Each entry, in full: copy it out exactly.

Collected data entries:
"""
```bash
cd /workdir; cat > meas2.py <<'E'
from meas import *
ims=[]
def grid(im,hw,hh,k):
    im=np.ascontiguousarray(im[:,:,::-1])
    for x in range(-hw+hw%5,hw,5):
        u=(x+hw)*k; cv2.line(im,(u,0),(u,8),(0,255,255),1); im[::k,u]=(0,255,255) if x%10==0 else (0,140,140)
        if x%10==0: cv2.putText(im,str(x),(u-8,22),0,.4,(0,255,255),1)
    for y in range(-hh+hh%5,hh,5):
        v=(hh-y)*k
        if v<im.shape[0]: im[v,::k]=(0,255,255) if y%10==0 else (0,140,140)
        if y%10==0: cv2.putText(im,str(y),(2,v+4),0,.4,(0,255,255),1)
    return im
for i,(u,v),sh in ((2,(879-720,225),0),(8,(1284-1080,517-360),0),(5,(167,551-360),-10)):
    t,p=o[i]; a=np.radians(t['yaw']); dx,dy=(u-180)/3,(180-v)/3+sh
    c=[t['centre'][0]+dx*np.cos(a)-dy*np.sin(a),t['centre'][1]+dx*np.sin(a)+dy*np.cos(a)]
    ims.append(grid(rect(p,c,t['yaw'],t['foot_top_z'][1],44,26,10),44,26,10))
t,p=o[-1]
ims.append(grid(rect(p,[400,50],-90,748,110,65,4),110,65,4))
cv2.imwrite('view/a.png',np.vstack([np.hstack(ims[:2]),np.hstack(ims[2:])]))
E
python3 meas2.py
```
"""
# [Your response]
```bash
cd /workdir; cat > meas2.py <<'E'
from meas import *
ims=[]
def grid(im,hw,hh,k):
    im=np.ascontiguousarray(im[:,:,::-1])
    for x in range(-hw+hw%5,hw,5):
        u=(x+hw)*k; cv2.line(im,(u,0),(u,8),(0,255,255),1); im[::k,u]=(0,255,255) if x%10==0 else (0,140,140)
        if x%10==0: cv2.putText(im,str(x),(u-8,22),0,.4,(0,255,255),1)
    for y in range(-hh+hh%5,hh,5):
        v=(hh-y)*k
        if v<im.shape[0]: im[v,::k]=(0,255,255) if y%10==0 else (0,140,140)
        if y%10==0: cv2.putText(im,str(y),(2,v+4),0,.4,(0,255,255),1)
    return im
for i,(u,v),sh in ((2,(879-720,225),0),(8,(1284-1080,517-360),0),(5,(167,551-360),-10)):
    t,p=o[i]; a=np.radians(t['yaw']); dx,dy=(u-180)/3,(180-v)/3+sh
    c=[t['centre'][0]+dx*np.cos(a)-dy*np.sin(a),t['centre'][1]+dx*np.sin(a)+dy*np.cos(a)]
    ims.append(grid(rect(p,c,t['yaw'],t['foot_top_z'][1],44,26,10),44,26,10))
t,p=o[-1]
ims.append(grid(rect(p,[400,50],-90,748,110,65,4),110,65,4))
cv2.imwrite('view/a.png',np.vstack([np.hstack(ims[:2]),np.hstack(ims[2:])]))
E
python3 meas2.py
```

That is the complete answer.